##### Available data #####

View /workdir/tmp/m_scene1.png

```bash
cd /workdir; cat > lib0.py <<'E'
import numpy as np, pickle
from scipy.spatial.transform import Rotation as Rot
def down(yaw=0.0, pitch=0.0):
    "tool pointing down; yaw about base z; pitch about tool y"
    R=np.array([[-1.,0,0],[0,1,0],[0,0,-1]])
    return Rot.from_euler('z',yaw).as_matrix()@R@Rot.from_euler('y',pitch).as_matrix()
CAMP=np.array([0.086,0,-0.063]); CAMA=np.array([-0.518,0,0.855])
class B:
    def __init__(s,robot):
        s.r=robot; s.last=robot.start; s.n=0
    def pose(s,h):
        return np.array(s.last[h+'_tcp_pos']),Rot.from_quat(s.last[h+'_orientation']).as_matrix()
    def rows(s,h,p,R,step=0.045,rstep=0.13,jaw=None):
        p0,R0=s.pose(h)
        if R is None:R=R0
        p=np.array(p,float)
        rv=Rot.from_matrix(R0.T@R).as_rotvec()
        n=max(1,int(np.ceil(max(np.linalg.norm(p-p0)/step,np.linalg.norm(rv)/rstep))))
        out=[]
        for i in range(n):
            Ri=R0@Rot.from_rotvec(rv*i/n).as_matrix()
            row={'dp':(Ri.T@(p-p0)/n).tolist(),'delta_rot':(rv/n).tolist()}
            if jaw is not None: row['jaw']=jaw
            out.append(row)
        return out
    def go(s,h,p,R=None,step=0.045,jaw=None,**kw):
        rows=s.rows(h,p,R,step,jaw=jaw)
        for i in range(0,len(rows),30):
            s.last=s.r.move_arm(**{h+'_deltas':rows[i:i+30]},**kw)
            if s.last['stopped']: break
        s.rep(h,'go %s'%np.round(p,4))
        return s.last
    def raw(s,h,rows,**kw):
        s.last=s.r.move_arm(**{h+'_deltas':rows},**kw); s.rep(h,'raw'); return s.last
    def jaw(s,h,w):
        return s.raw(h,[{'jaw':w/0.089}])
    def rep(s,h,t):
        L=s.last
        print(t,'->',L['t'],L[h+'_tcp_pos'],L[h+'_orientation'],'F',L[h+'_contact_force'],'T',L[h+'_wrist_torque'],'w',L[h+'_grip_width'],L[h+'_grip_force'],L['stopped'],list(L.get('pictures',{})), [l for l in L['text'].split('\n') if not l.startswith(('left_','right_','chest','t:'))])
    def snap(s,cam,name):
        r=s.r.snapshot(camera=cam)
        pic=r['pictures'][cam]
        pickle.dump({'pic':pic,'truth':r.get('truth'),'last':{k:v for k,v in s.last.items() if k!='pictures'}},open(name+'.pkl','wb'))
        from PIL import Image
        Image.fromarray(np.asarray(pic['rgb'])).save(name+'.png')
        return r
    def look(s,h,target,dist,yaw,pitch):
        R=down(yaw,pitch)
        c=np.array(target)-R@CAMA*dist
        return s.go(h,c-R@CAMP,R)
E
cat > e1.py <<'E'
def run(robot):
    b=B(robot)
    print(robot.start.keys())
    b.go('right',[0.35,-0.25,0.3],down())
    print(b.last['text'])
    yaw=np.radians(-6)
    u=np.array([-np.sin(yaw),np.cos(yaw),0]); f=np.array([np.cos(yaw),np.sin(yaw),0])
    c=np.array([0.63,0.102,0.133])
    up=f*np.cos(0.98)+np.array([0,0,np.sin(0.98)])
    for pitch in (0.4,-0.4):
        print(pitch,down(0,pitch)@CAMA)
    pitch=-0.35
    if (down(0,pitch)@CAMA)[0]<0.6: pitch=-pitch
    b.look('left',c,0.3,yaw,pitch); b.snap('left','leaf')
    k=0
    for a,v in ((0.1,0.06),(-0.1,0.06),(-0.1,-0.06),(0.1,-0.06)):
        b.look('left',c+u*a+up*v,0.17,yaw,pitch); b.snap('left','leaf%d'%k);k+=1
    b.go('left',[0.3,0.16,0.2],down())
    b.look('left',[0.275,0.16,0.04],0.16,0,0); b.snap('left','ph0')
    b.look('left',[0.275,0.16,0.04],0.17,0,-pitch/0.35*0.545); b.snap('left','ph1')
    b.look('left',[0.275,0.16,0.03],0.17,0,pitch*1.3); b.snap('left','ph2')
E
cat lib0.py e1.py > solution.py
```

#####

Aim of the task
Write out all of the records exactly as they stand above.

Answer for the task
View /workdir/tmp/m_scene1.png

```bash
cd /workdir; cat > lib0.py <<'E'
import numpy as np, pickle
from scipy.spatial.transform import Rotation as Rot
def down(yaw=0.0, pitch=0.0):
    "tool pointing down; yaw about base z; pitch about tool y"
    R=np.array([[-1.,0,0],[0,1,0],[0,0,-1]])
    return Rot.from_euler('z',yaw).as_matrix()@R@Rot.from_euler('y',pitch).as_matrix()
CAMP=np.array([0.086,0,-0.063]); CAMA=np.array([-0.518,0,0.855])
class B:
    def __init__(s,robot):
        s.r=robot; s.last=robot.start; s.n=0
    def pose(s,h):
        return np.array(s.last[h+'_tcp_pos']),Rot.from_quat(s.last[h+'_orientation']).as_matrix()
    def rows(s,h,p,R,step=0.045,rstep=0.13,jaw=None):
        p0,R0=s.pose(h)
        if R is None:R=R0
        p=np.array(p,float)
        rv=Rot.from_matrix(R0.T@R).as_rotvec()
        n=max(1,int(np.ceil(max(np.linalg.norm(p-p0)/step,np.linalg.norm(rv)/rstep))))
        out=[]
        for i in range(n):
            Ri=R0@Rot.from_rotvec(rv*i/n).as_matrix()
            row={'dp':(Ri.T@(p-p0)/n).tolist(),'delta_rot':(rv/n).tolist()}
            if jaw is not None: row['jaw']=jaw
            out.append(row)
        return out
    def go(s,h,p,R=None,step=0.045,jaw=None,**kw):
        rows=s.rows(h,p,R,step,jaw=jaw)
        for i in range(0,len(rows),30):
            s.last=s.r.move_arm(**{h+'_deltas':rows[i:i+30]},**kw)
            if s.last['stopped']: break
        s.rep(h,'go %s'%np.round(p,4))
        return s.last
    def raw(s,h,rows,**kw):
        s.last=s.r.move_arm(**{h+'_deltas':rows},**kw); s.rep(h,'raw'); return s.last
    def jaw(s,h,w):
        return s.raw(h,[{'jaw':w/0.089}])
    def rep(s,h,t):
        L=s.last
        print(t,'->',L['t'],L[h+'_tcp_pos'],L[h+'_orientation'],'F',L[h+'_contact_force'],'T',L[h+'_wrist_torque'],'w',L[h+'_grip_width'],L[h+'_grip_force'],L['stopped'],list(L.get('pictures',{})), [l for l in L['text'].split('\n') if not l.startswith(('left_','right_','chest','t:'))])
    def snap(s,cam,name):
        r=s.r.snapshot(camera=cam)
        pic=r['pictures'][cam]
        pickle.dump({'pic':pic,'truth':r.get('truth'),'last':{k:v for k,v in s.last.items() if k!='pictures'}},open(name+'.pkl','wb'))
        from PIL import Image
        Image.fromarray(np.asarray(pic['rgb'])).save(name+'.png')
        return r
    def look(s,h,target,dist,yaw,pitch):
        R=down(yaw,pitch)
        c=np.array(target)-R@CAMA*dist
        return s.go(h,c-R@CAMP,R)
E
cat > e1.py <<'E'
def run(robot):
    b=B(robot)
    print(robot.start.keys())
    b.go('right',[0.35,-0.25,0.3],down())
    print(b.last['text'])
    yaw=np.radians(-6)
    u=np.array([-np.sin(yaw),np.cos(yaw),0]); f=np.array([np.cos(yaw),np.sin(yaw),0])
    c=np.array([0.63,0.102,0.133])
    up=f*np.cos(0.98)+np.array([0,0,np.sin(0.98)])
    for pitch in (0.4,-0.4):
        print(pitch,down(0,pitch)@CAMA)
    pitch=-0.35
    if (down(0,pitch)@CAMA)[0]<0.6: pitch=-pitch
    b.look('left',c,0.3,yaw,pitch); b.snap('left','leaf')
    k=0
    for a,v in ((0.1,0.06),(-0.1,0.06),(-0.1,-0.06),(0.1,-0.06)):
        b.look('left',c+u*a+up*v,0.17,yaw,pitch); b.snap('left','leaf%d'%k);k+=1
    b.go('left',[0.3,0.16,0.2],down())
    b.look('left',[0.275,0.16,0.04],0.16,0,0); b.snap('left','ph0')
    b.look('left',[0.275,0.16,0.04],0.17,0,-pitch/0.35*0.545); b.snap('left','ph1')
    b.look('left',[0.275,0.16,0.03],0.17,0,pitch*1.3); b.snap('left','ph2')
E
cat lib0.py e1.py > solution.py
```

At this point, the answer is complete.